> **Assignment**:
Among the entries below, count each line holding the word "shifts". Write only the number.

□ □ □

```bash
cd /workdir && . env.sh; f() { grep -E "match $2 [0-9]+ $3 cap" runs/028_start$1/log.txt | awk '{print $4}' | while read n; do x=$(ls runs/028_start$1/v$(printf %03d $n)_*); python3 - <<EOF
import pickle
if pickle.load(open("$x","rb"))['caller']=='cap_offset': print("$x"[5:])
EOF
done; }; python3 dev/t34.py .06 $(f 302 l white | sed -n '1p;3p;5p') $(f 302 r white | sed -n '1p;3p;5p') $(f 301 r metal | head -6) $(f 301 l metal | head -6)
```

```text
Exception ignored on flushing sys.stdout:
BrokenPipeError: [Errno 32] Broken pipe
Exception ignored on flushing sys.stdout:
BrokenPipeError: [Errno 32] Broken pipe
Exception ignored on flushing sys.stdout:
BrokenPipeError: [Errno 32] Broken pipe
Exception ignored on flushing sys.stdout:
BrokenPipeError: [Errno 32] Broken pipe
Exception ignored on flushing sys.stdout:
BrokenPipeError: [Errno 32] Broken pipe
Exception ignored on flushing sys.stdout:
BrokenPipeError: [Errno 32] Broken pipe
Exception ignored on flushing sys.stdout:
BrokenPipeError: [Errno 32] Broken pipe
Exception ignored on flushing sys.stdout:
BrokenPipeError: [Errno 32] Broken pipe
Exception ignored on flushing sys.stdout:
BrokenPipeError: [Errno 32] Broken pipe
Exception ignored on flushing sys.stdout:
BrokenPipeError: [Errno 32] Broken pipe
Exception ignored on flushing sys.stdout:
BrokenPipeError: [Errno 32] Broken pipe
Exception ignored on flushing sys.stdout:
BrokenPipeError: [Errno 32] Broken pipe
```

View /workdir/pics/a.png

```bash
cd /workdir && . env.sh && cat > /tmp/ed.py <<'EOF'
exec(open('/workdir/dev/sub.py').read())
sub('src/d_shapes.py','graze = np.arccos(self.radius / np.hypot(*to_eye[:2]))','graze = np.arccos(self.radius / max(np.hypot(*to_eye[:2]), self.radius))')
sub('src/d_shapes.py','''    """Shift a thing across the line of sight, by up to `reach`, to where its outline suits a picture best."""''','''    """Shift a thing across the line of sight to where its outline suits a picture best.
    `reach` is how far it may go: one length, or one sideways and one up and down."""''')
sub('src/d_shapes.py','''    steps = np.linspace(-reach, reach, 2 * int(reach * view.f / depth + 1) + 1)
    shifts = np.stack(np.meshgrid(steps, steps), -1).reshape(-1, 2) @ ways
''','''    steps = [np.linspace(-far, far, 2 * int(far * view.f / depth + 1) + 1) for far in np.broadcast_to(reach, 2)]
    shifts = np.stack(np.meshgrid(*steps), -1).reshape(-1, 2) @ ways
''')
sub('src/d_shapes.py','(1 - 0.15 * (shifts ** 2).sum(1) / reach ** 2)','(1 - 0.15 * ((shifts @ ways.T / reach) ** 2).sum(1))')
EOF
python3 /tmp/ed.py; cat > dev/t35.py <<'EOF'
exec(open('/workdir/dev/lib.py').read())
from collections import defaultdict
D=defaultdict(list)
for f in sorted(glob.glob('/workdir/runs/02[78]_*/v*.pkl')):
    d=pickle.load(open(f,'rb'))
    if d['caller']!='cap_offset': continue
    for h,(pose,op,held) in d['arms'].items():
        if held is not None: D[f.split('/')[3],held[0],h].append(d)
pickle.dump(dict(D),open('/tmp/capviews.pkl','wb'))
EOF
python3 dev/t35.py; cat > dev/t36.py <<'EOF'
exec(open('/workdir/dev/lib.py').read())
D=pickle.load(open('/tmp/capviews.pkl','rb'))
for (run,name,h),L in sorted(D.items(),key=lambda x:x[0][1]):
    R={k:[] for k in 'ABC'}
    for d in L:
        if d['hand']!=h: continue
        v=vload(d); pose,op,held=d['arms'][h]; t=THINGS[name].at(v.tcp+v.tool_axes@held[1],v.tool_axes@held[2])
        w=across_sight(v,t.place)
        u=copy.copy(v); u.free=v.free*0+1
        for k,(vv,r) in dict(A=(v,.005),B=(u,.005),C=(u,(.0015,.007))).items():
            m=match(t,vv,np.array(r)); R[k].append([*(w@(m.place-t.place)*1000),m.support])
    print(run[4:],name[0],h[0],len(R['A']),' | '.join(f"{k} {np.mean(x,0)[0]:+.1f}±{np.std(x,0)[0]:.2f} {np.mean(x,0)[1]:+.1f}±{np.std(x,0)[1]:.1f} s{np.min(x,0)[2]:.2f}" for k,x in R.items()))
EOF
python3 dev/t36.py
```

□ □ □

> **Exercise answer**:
3